Which Major Home Improvement Project

Another area of spending is for likely repairing and replacing our deck.  It’s in bad shape, and we have never really been able to use it due to mosquitos.  the negative part about living in a town with lots of wetlands thus septic/wells, is that with all that green space is a lot of wetlands.  You basically can not be outside in the evening without lots of DEET on you or clothes that have that effect.

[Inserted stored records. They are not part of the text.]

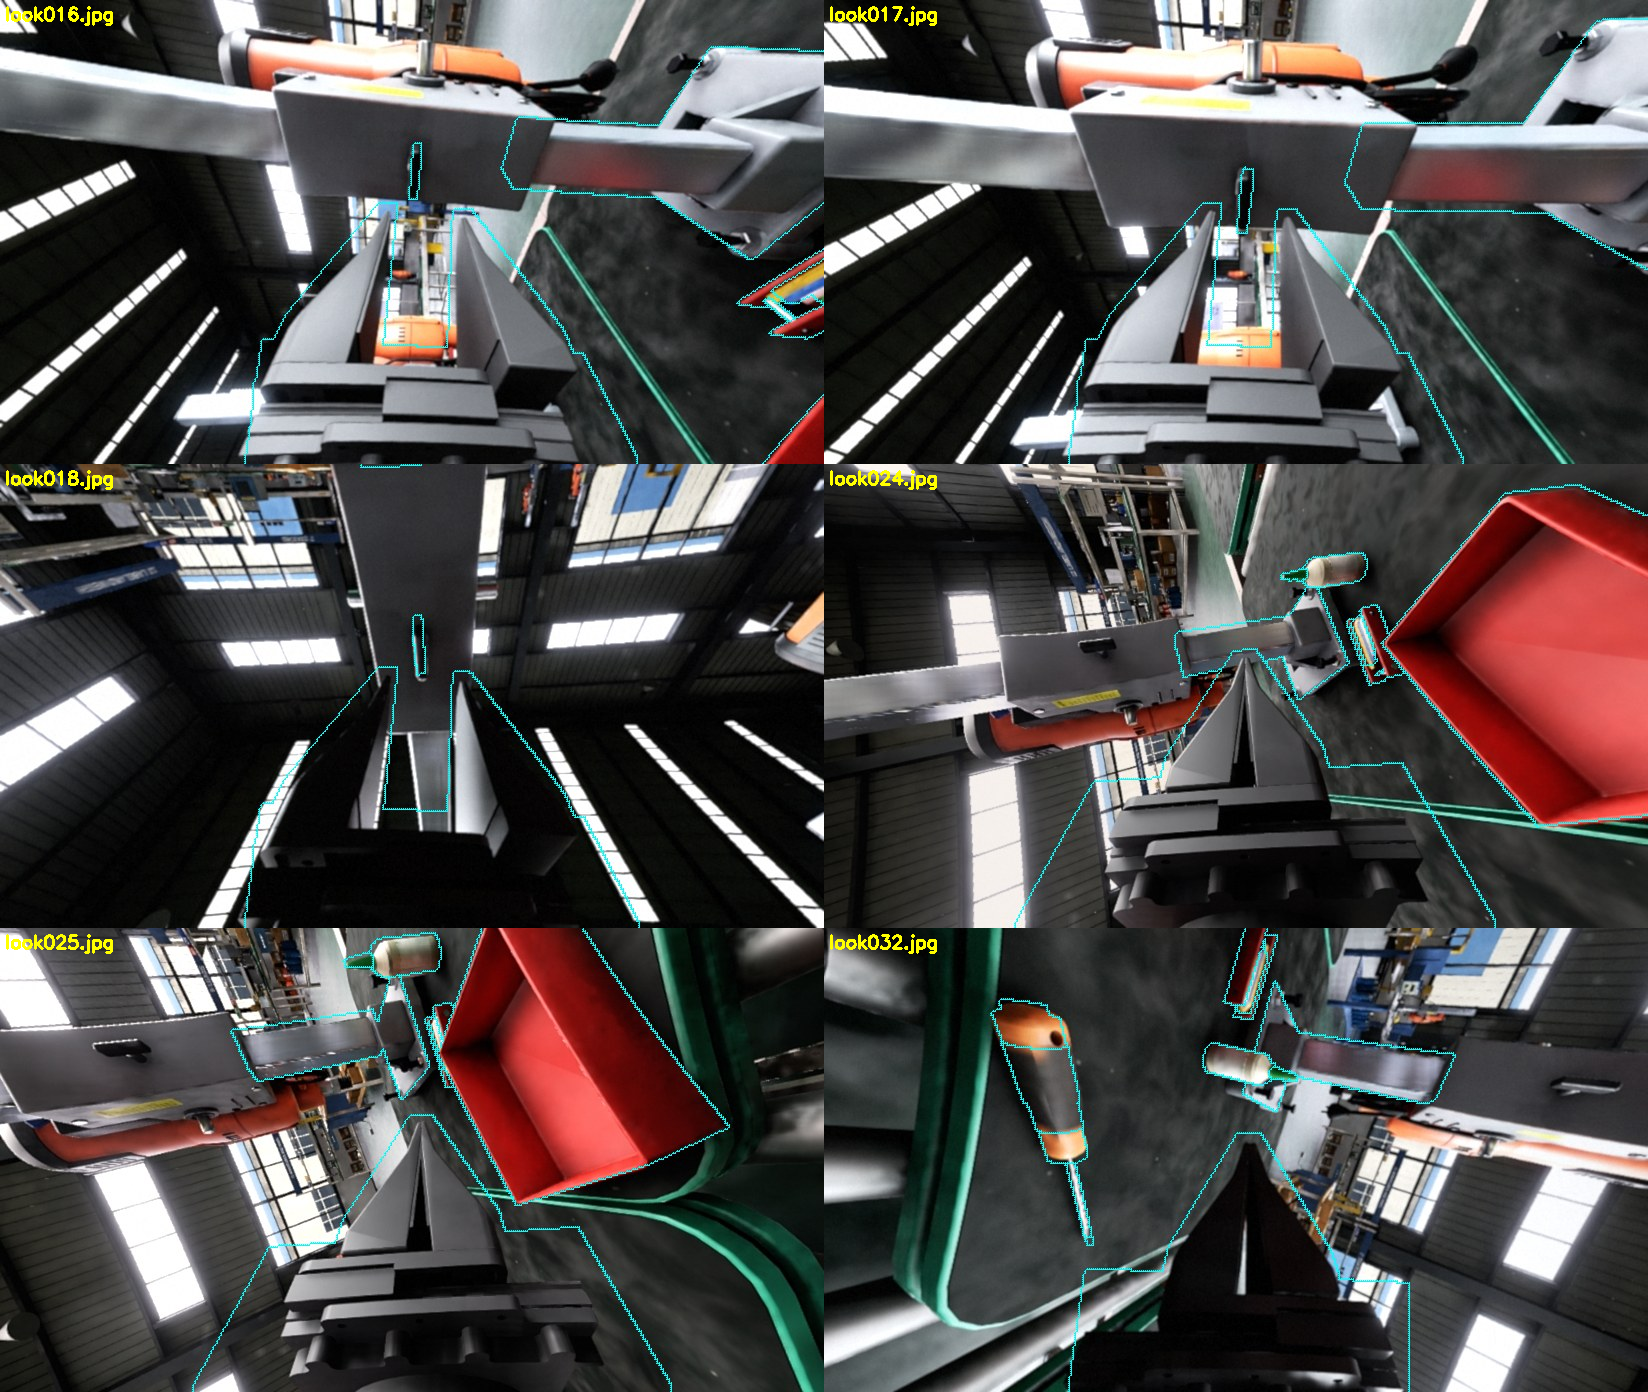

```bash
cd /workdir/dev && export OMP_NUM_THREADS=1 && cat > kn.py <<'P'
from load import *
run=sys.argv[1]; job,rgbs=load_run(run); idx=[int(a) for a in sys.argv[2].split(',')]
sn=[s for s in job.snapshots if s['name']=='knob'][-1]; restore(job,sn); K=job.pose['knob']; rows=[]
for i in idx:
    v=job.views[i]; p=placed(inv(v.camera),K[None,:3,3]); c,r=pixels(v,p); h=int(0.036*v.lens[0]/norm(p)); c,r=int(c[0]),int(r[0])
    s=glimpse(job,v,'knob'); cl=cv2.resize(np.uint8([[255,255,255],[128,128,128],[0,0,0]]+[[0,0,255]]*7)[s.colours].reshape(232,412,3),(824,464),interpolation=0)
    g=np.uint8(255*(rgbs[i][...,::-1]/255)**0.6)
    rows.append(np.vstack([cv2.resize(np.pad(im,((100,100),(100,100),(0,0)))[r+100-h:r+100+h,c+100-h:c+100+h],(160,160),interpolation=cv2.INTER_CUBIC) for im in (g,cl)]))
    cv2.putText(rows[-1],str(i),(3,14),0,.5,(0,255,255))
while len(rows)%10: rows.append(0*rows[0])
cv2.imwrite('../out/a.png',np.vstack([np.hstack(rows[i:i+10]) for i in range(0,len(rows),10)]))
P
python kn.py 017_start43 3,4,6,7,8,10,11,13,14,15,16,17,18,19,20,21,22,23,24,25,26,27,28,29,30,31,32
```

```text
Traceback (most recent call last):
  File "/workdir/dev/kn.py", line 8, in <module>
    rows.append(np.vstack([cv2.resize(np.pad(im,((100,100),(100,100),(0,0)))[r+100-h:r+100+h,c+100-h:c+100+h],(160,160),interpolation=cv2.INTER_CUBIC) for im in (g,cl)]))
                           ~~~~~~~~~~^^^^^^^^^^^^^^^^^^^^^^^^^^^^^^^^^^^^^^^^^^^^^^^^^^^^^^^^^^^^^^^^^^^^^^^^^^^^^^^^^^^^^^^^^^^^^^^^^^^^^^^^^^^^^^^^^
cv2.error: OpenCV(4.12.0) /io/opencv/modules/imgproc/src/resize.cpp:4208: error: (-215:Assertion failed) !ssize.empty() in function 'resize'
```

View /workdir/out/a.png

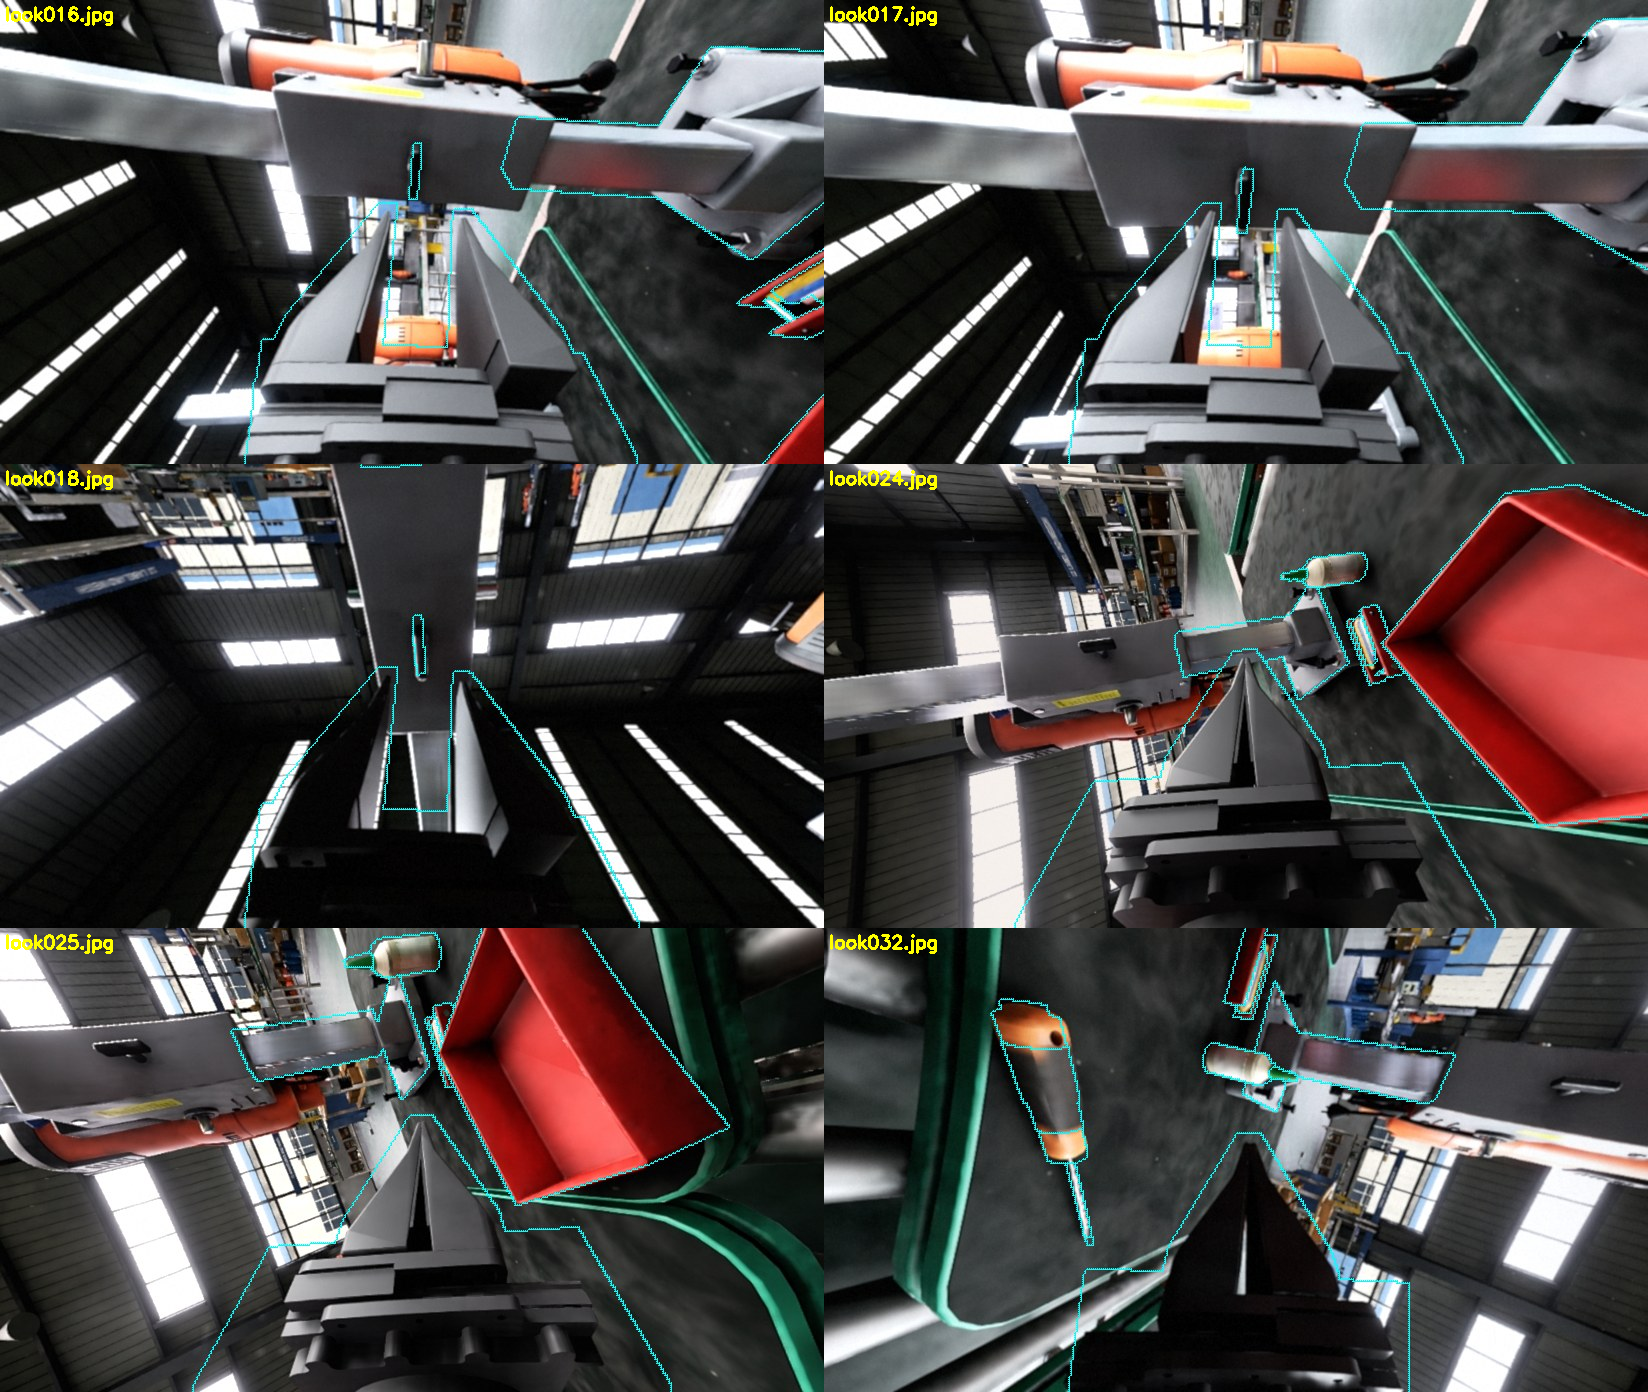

So, I am not sure how much that will cost us, but I think it could be in the range of $10k to $20k.  I know that sounds like a lot, but we want to have a 3 season room with a roof strong enough to handle snow.  It would be a nice addition to our lifestyle, and that is worth it to me.  There has to be a balance between spending and living, so there is our line.  That will also setup our basement finishing which also will be a nice extra space.  In truth, I am not sold on that job, but that is a future conversation with my wife.  I am also looking at our kitchen which we have replaced the appliances with all new ones over the last 6 years as they have worn out, but the 1980s linoleum floor is looking it’s age.  So is the counter top.  Basically, we are thinking of paining the cabinets, replacing the sink, counter top, and floors, and  calling it a day.  Maybe some new hardware for the cabinets, but again, we will see.  I am not sure which one will be done this year, if any, but I think we will do one, and I think it’s the deck.  I will make another post soon explaining the deck with pictures, but to put it simply, it’s starting to rot away.